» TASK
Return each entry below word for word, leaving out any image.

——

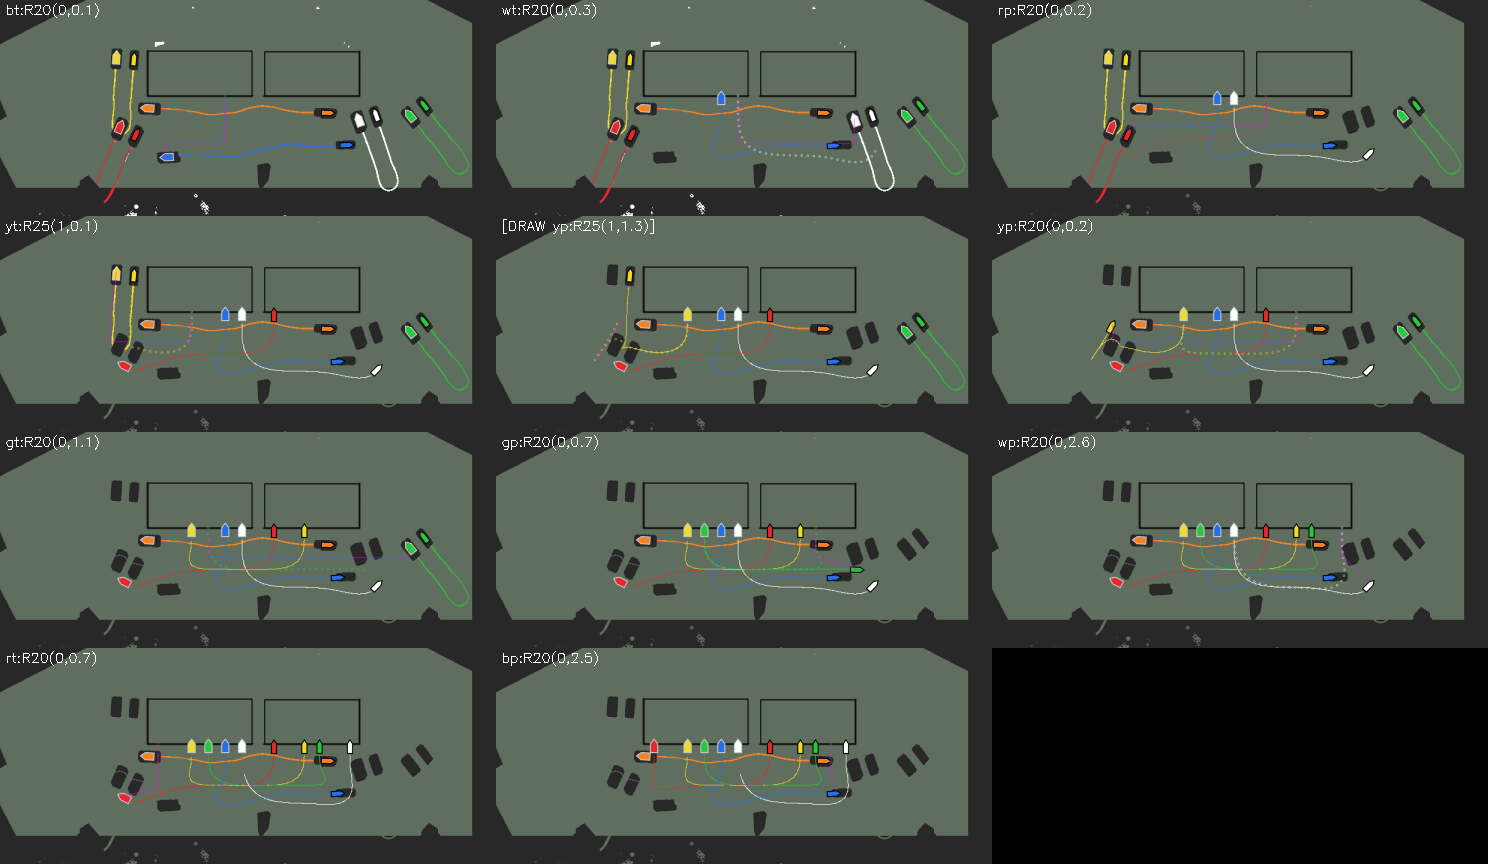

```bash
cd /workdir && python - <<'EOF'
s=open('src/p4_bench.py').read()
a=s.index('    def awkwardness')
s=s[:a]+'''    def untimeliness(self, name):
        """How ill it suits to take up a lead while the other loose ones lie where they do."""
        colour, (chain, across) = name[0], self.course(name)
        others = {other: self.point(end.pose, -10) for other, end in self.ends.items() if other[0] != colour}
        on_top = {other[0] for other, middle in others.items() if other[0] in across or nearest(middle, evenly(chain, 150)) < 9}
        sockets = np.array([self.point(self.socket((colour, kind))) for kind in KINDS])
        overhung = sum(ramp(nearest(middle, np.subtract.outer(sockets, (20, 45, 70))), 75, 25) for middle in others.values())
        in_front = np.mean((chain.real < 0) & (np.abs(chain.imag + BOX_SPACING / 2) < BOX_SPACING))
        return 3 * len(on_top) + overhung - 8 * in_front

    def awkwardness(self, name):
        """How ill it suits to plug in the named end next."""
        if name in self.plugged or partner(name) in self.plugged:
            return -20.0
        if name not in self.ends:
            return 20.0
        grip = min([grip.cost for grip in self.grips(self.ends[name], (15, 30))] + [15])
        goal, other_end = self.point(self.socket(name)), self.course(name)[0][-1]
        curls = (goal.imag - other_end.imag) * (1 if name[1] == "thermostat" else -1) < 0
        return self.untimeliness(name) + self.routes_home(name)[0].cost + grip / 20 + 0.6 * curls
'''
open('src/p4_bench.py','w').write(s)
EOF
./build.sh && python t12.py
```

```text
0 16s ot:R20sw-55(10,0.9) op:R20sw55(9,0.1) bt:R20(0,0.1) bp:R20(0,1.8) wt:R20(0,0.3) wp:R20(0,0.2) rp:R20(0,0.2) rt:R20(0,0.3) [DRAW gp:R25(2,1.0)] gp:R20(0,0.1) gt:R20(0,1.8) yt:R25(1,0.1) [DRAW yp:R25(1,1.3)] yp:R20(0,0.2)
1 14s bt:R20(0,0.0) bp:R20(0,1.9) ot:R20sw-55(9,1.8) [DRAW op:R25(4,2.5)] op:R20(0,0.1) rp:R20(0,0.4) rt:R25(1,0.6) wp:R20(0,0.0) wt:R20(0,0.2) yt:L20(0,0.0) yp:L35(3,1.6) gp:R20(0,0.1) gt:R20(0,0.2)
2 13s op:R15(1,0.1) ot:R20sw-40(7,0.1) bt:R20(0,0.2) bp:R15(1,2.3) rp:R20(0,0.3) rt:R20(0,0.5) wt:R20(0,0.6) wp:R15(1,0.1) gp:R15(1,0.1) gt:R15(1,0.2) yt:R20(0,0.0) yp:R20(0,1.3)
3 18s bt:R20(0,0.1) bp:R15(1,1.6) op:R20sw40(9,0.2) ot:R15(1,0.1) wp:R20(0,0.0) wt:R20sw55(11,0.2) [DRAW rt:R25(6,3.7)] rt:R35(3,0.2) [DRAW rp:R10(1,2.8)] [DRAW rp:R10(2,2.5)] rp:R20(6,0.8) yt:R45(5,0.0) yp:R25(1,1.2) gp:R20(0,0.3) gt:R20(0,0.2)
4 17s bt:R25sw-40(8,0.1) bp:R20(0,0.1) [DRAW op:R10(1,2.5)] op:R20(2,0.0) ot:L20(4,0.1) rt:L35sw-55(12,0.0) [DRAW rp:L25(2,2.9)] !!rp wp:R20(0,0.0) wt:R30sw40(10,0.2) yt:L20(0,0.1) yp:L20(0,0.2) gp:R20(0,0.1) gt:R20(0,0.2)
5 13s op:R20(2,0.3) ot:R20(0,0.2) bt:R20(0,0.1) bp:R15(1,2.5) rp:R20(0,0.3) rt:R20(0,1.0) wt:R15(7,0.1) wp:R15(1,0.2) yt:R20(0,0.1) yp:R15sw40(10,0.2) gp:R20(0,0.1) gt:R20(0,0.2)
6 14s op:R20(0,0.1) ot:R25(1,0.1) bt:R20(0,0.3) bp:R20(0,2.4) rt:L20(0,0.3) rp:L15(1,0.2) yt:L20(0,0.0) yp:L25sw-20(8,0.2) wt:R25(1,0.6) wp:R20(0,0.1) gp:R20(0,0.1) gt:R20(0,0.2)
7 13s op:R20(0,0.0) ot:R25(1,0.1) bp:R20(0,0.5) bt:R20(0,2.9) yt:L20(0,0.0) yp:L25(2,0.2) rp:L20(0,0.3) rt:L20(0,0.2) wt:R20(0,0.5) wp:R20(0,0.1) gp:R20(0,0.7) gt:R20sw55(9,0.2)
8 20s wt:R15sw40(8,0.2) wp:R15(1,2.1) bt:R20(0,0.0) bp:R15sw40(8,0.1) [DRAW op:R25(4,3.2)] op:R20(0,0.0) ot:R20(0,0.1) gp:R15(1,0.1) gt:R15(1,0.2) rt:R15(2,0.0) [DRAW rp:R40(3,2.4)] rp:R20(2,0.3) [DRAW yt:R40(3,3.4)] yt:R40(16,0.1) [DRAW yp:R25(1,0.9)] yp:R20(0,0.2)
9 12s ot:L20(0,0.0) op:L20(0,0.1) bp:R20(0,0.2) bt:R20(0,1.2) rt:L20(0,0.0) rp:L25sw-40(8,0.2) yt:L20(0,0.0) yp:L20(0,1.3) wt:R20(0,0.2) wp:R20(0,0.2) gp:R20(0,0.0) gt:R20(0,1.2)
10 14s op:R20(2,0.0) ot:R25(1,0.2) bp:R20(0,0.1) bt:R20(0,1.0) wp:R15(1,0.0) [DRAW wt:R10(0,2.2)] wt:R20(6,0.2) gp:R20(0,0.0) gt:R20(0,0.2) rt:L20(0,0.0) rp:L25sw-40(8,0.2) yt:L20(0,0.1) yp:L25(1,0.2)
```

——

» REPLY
```bash
cd /workdir && python - <<'EOF'
s=open('src/p4_bench.py').read()
a=s.index('    def awkwardness')
s=s[:a]+'''    def untimeliness(self, name):
        """How ill it suits to take up a lead while the other loose ones lie where they do."""
        colour, (chain, across) = name[0], self.course(name)
        others = {other: self.point(end.pose, -10) for other, end in self.ends.items() if other[0] != colour}
        on_top = {other[0] for other, middle in others.items() if other[0] in across or nearest(middle, evenly(chain, 150)) < 9}
        sockets = np.array([self.point(self.socket((colour, kind))) for kind in KINDS])
        overhung = sum(ramp(nearest(middle, np.subtract.outer(sockets, (20, 45, 70))), 75, 25) for middle in others.values())
        in_front = np.mean((chain.real < 0) & (np.abs(chain.imag + BOX_SPACING / 2) < BOX_SPACING))
        return 3 * len(on_top) + overhung - 8 * in_front

    def awkwardness(self, name):
        """How ill it suits to plug in the named end next."""
        if name in self.plugged or partner(name) in self.plugged:
            return -20.0
        if name not in self.ends:
            return 20.0
        grip = min([grip.cost for grip in self.grips(self.ends[name], (15, 30))] + [15])
        goal, other_end = self.point(self.socket(name)), self.course(name)[0][-1]
        curls = (goal.imag - other_end.imag) * (1 if name[1] == "thermostat" else -1) < 0
        return self.untimeliness(name) + self.routes_home(name)[0].cost + grip / 20 + 0.6 * curls
'''
open('src/p4_bench.py','w').write(s)
EOF
./build.sh && python t12.py
```

```text
0 16s ot:R20sw-55(10,0.9) op:R20sw55(9,0.1) bt:R20(0,0.1) bp:R20(0,1.8) wt:R20(0,0.3) wp:R20(0,0.2) rp:R20(0,0.2) rt:R20(0,0.3) [DRAW gp:R25(2,1.0)] gp:R20(0,0.1) gt:R20(0,1.8) yt:R25(1,0.1) [DRAW yp:R25(1,1.3)] yp:R20(0,0.2)
1 14s bt:R20(0,0.0) bp:R20(0,1.9) ot:R20sw-55(9,1.8) [DRAW op:R25(4,2.5)] op:R20(0,0.1) rp:R20(0,0.4) rt:R25(1,0.6) wp:R20(0,0.0) wt:R20(0,0.2) yt:L20(0,0.0) yp:L35(3,1.6) gp:R20(0,0.1) gt:R20(0,0.2)
2 13s op:R15(1,0.1) ot:R20sw-40(7,0.1) bt:R20(0,0.2) bp:R15(1,2.3) rp:R20(0,0.3) rt:R20(0,0.5) wt:R20(0,0.6) wp:R15(1,0.1) gp:R15(1,0.1) gt:R15(1,0.2) yt:R20(0,0.0) yp:R20(0,1.3)
3 18s bt:R20(0,0.1) bp:R15(1,1.6) op:R20sw40(9,0.2) ot:R15(1,0.1) wp:R20(0,0.0) wt:R20sw55(11,0.2) [DRAW rt:R25(6,3.7)] rt:R35(3,0.2) [DRAW rp:R10(1,2.8)] [DRAW rp:R10(2,2.5)] rp:R20(6,0.8) yt:R45(5,0.0) yp:R25(1,1.2) gp:R20(0,0.3) gt:R20(0,0.2)
4 17s bt:R25sw-40(8,0.1) bp:R20(0,0.1) [DRAW op:R10(1,2.5)] op:R20(2,0.0) ot:L20(4,0.1) rt:L35sw-55(12,0.0) [DRAW rp:L25(2,2.9)] !!rp wp:R20(0,0.0) wt:R30sw40(10,0.2) yt:L20(0,0.1) yp:L20(0,0.2) gp:R20(0,0.1) gt:R20(0,0.2)
5 13s op:R20(2,0.3) ot:R20(0,0.2) bt:R20(0,0.1) bp:R15(1,2.5) rp:R20(0,0.3) rt:R20(0,1.0) wt:R15(7,0.1) wp:R15(1,0.2) yt:R20(0,0.1) yp:R15sw40(10,0.2) gp:R20(0,0.1) gt:R20(0,0.2)
6 14s op:R20(0,0.1) ot:R25(1,0.1) bt:R20(0,0.3) bp:R20(0,2.4) rt:L20(0,0.3) rp:L15(1,0.2) yt:L20(0,0.0) yp:L25sw-20(8,0.2) wt:R25(1,0.6) wp:R20(0,0.1) gp:R20(0,0.1) gt:R20(0,0.2)
7 13s op:R20(0,0.0) ot:R25(1,0.1) bp:R20(0,0.5) bt:R20(0,2.9) yt:L20(0,0.0) yp:L25(2,0.2) rp:L20(0,0.3) rt:L20(0,0.2) wt:R20(0,0.5) wp:R20(0,0.1) gp:R20(0,0.7) gt:R20sw55(9,0.2)
8 20s wt:R15sw40(8,0.2) wp:R15(1,2.1) bt:R20(0,0.0) bp:R15sw40(8,0.1) [DRAW op:R25(4,3.2)] op:R20(0,0.0) ot:R20(0,0.1) gp:R15(1,0.1) gt:R15(1,0.2) rt:R15(2,0.0) [DRAW rp:R40(3,2.4)] rp:R20(2,0.3) [DRAW yt:R40(3,3.4)] yt:R40(16,0.1) [DRAW yp:R25(1,0.9)] yp:R20(0,0.2)
9 12s ot:L20(0,0.0) op:L20(0,0.1) bp:R20(0,0.2) bt:R20(0,1.2) rt:L20(0,0.0) rp:L25sw-40(8,0.2) yt:L20(0,0.0) yp:L20(0,1.3) wt:R20(0,0.2) wp:R20(0,0.2) gp:R20(0,0.0) gt:R20(0,1.2)
10 14s op:R20(2,0.0) ot:R25(1,0.2) bp:R20(0,0.1) bt:R20(0,1.0) wp:R15(1,0.0) [DRAW wt:R10(0,2.2)] wt:R20(6,0.2) gp:R20(0,0.0) gt:R20(0,0.2) rt:L20(0,0.0) rp:L25sw-40(8,0.2) yt:L20(0,0.1) yp:L25(1,0.2)
```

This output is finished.